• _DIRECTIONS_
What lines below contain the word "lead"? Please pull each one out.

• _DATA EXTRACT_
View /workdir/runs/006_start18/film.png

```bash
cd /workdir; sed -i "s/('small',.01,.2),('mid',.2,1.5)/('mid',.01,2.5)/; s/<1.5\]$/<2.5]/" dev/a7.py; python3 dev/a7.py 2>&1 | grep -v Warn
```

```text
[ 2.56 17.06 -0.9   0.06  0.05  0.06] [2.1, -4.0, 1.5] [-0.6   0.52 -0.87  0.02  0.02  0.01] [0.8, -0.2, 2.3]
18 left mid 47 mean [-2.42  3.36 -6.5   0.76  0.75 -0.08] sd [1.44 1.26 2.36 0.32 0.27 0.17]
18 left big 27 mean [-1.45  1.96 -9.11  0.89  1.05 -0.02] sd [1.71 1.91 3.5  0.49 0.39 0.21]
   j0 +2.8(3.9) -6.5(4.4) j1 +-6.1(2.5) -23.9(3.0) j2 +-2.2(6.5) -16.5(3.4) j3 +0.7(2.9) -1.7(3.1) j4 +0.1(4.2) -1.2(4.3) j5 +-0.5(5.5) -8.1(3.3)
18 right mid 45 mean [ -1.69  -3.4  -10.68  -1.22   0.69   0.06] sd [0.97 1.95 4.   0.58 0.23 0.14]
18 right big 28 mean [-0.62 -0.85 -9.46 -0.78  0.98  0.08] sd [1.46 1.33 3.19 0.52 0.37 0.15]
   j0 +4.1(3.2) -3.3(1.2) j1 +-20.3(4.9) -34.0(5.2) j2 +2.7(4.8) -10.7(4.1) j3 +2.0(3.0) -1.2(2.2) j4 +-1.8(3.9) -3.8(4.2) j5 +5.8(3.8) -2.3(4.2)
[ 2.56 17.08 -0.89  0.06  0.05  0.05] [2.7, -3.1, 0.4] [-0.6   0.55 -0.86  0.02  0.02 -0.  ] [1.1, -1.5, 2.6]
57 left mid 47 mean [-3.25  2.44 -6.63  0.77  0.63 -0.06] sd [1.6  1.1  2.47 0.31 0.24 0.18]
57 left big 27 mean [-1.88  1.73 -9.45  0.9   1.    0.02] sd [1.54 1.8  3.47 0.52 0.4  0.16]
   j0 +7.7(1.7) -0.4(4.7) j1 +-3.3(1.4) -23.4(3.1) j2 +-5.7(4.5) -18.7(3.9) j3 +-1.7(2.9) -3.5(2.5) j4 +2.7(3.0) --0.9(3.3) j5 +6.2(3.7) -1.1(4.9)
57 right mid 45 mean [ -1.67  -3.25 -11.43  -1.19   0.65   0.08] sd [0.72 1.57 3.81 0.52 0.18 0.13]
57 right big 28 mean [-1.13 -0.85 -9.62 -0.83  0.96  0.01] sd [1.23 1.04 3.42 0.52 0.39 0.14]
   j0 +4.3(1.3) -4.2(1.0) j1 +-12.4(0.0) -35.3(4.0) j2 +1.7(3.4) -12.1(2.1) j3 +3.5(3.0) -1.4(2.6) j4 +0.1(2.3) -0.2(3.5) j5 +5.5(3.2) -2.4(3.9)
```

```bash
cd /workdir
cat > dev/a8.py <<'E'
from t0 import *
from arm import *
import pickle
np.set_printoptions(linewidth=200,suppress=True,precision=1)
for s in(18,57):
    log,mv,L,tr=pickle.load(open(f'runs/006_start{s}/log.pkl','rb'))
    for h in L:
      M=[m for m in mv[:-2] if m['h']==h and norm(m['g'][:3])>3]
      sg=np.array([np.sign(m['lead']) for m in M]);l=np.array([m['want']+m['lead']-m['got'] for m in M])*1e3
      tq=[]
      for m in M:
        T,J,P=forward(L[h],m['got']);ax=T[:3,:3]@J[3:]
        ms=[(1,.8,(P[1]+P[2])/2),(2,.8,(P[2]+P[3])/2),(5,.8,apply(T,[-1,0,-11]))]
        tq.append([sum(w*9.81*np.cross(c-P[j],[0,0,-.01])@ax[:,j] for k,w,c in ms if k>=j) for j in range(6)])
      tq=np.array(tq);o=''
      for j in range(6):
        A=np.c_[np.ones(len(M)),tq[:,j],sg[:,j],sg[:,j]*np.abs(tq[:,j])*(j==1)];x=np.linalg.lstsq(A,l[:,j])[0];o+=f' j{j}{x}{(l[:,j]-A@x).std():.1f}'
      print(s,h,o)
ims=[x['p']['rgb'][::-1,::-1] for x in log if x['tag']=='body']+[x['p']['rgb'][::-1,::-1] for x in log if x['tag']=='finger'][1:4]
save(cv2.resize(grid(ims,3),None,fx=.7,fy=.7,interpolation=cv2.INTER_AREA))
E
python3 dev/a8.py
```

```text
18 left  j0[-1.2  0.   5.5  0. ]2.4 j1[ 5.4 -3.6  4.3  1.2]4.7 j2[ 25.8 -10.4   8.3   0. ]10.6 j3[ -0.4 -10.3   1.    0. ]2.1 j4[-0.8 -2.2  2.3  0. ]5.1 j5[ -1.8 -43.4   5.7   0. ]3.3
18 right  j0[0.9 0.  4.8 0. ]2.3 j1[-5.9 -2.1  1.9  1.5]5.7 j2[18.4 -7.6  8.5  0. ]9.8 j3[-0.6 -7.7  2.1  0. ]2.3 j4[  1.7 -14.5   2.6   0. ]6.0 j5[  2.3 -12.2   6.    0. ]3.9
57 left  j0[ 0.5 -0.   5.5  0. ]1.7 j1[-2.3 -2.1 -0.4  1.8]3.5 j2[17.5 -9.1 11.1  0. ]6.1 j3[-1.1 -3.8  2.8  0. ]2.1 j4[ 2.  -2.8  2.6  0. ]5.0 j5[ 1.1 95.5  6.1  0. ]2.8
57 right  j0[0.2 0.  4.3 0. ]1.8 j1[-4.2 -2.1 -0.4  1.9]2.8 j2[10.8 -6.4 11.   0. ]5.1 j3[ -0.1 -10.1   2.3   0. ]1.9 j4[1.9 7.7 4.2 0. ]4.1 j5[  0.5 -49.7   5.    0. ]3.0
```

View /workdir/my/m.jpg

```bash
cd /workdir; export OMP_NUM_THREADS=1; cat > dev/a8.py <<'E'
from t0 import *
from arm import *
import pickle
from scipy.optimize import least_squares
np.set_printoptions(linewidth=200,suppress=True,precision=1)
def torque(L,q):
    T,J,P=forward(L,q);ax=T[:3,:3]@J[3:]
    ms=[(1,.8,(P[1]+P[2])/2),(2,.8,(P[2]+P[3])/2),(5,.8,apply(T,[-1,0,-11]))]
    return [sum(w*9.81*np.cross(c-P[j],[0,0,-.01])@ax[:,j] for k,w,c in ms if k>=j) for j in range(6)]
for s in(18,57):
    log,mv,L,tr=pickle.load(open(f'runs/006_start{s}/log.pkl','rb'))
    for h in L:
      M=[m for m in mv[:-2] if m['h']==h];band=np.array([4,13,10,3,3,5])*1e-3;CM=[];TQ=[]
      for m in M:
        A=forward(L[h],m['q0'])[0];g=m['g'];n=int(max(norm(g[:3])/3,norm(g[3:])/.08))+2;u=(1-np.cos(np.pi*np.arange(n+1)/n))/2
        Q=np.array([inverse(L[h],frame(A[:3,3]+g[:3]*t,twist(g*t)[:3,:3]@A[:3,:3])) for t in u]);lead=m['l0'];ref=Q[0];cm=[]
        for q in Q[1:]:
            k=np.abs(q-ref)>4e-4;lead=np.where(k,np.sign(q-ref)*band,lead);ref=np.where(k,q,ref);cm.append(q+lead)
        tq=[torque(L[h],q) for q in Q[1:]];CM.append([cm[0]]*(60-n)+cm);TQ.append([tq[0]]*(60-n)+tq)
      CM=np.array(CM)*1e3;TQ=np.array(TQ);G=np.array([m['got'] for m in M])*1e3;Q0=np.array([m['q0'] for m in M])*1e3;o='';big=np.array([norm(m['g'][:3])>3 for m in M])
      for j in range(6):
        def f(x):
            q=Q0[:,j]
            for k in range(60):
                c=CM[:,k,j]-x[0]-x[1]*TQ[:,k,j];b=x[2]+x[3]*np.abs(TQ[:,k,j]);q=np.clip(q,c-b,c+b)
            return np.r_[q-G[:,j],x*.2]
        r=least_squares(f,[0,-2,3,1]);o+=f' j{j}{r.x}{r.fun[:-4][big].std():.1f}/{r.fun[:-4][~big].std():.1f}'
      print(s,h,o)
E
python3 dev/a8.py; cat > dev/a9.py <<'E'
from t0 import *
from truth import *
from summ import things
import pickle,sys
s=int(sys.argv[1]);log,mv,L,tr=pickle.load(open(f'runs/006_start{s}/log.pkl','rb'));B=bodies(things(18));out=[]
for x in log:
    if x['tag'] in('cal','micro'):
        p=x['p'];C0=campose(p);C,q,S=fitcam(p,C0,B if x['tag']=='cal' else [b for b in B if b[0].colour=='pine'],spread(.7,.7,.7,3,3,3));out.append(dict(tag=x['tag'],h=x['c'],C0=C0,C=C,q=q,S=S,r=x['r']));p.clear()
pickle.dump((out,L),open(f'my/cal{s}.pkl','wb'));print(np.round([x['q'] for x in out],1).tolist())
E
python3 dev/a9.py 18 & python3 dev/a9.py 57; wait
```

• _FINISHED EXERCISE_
      sg=np.array([np.sign(m['lead']) for m in M]);l=np.array([m['want']+m['lead']-m['got'] for m in M])*1e3
        Q=np.array([inverse(L[h],frame(A[:3,3]+g[:3]*t,twist(g*t)[:3,:3]@A[:3,:3])) for t in u]);lead=m['l0'];ref=Q[0];cm=[]
            k=np.abs(q-ref)>4e-4;lead=np.where(k,np.sign(q-ref)*band,lead);ref=np.where(k,q,ref);cm.append(q+lead)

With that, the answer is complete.